Vaejovis brysoni

Scientific classification
- Domain: Eukaryota
- Kingdom: Animalia
- Phylum: Arthropoda
- Subphylum: Chelicerata
- Class: Arachnida
- Order: Scorpiones
- Family: Vaejovidae
- Genus: Vaejovis
- Species: V. brysoni
- Binomial name: Vaejovis brysoni Ayrey & Webber, 2013

= Vaejovis brysoni =

- Genus: Vaejovis
- Species: brysoni
- Authority: Ayrey & Webber, 2013

Species of scorpion

Vaejovis brysoni is a species of scorpions belonging to the family Vaejovidae discovered in 2013 in the Santa Catalina Mountains of southern Arizona. It was reportedly discovered in an area that overlooks the city of Tucson by Robert W. Bryson Jr., after whom the species is named. At the date of its discovery it became the tenth species of mountain scorpion known to occur in Arizona, and the second in the vorhiesi group to inhabit the specific mountain range.

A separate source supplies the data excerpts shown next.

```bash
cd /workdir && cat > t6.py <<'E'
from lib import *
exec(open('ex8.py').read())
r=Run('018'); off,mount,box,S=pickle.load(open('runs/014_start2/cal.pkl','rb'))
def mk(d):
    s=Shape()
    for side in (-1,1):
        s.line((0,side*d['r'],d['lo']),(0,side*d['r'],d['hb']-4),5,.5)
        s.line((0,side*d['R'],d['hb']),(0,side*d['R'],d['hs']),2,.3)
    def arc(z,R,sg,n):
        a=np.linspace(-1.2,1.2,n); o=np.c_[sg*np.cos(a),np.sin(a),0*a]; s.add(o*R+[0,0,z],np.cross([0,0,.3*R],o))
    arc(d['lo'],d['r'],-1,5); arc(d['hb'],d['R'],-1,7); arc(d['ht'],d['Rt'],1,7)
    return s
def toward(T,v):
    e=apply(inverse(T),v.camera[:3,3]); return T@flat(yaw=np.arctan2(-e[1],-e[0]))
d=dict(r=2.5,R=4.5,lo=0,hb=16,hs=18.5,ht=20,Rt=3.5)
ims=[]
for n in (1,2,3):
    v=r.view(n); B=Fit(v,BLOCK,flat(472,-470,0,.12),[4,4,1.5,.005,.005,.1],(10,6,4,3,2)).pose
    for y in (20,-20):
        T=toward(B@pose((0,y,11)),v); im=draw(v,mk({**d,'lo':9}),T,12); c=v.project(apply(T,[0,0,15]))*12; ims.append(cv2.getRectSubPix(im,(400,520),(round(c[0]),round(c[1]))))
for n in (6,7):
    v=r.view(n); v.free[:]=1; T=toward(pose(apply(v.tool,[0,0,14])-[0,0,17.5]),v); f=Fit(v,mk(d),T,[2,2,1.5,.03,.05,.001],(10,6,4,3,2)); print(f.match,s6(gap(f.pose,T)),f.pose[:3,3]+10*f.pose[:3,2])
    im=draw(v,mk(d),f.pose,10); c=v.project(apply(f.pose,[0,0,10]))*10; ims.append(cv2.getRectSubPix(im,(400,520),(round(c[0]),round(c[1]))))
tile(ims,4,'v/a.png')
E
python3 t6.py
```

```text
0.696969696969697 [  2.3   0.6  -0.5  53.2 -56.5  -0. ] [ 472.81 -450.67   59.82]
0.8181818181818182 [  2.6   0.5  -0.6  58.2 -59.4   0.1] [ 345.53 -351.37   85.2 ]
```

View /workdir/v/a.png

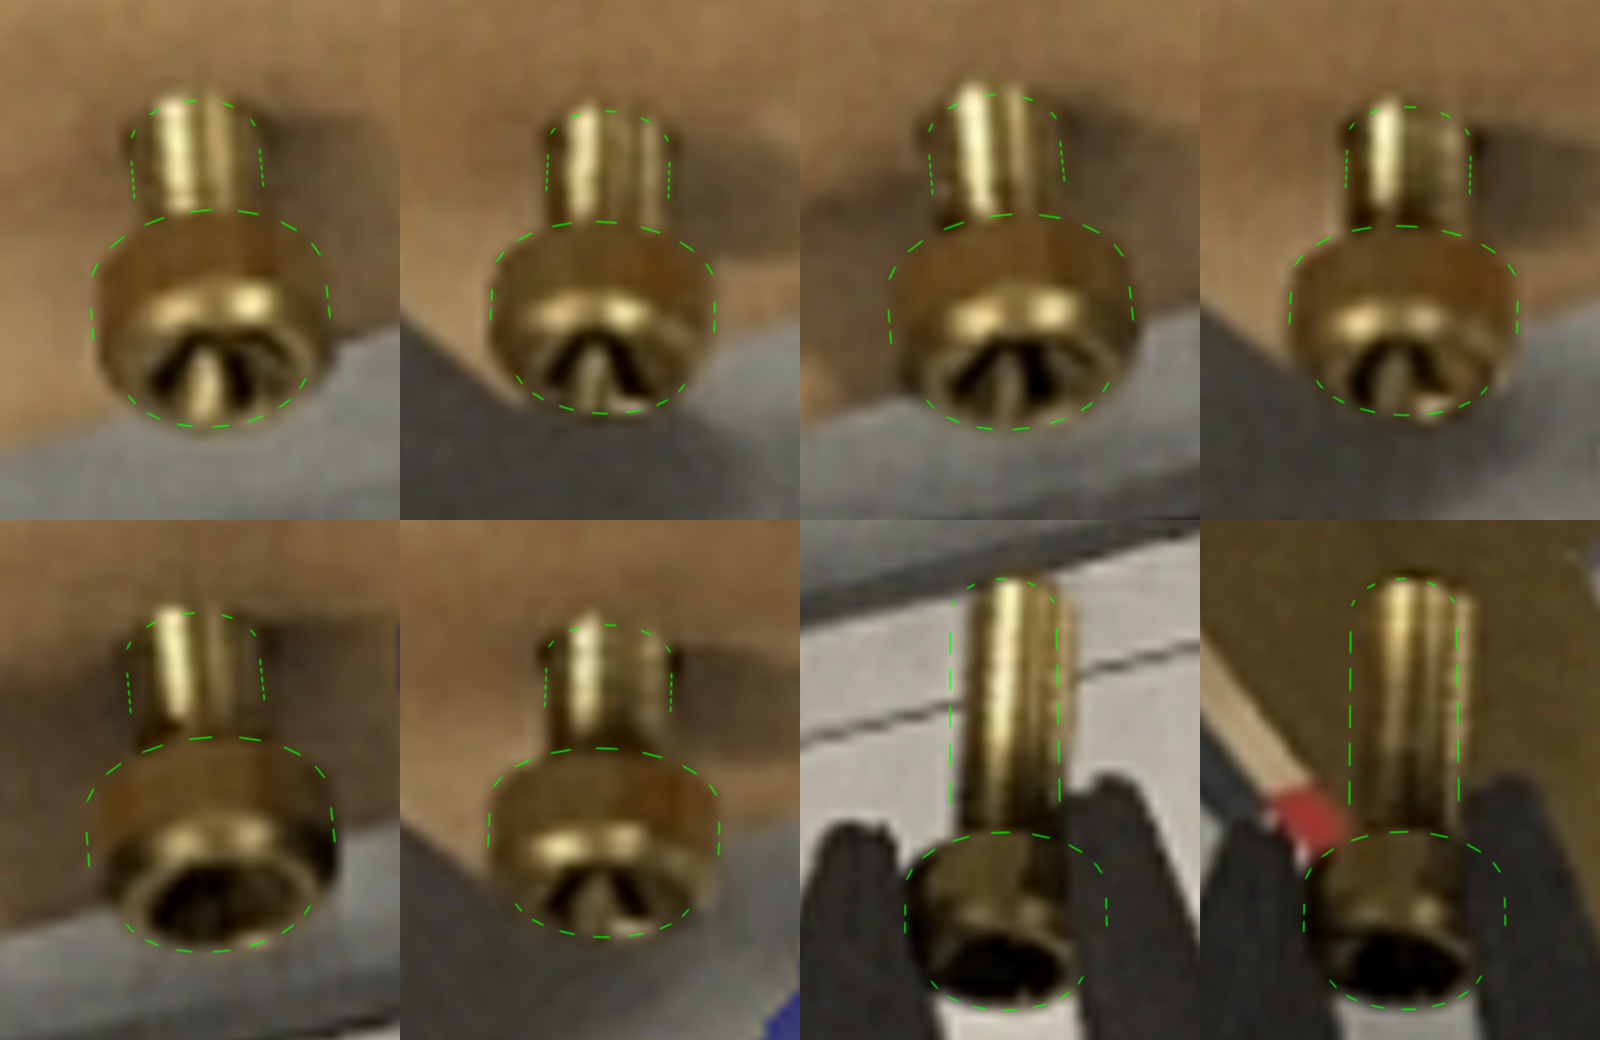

== Description and near relatives ==
The female of the species has a body measurement of about 27.5 mm. As to its behaviour, like other scorpions the female will carry its offspring on its back – up to 24 at one time. It is related to other creatures in the same genus and/or family such as the Vaejovis janssi, Hoffmannius spinigerus and H. coahuilae.

==Sympatric range==
Scorpions of the same evolutionary family inhabit the same region of the South West, particularly the southern regions of Arizona, some areas of Texas, New Mexico, and Mexico – the Sonoran region being their typical habitat. This species in particular was discovered in the Santa Catalina Mountains of Arizona near Tucson. Another scorpion of the same genus, Vaejovis deboerae, inhabits this mountain range creating the peculiar situation where two members of the vorhiesi species have been found inhabiting the same area, and this due to the isolation each mountain, even within the same range, provides.

== Species diversity ==
Arizona has many isolated mountain habitats in the desert known as sky islands and it is in these ranges where new species are being discovered: up to ten so far which is up from only four known species fifty years ago – all of whom belong to the same family. "This latest new scorpion is a prime example of the amazing diversity of life still to be discovered, right here in 21st century America," adds Richard F. Ayrey, one of the co-authors of the original paper published in the science journal ZooKeys.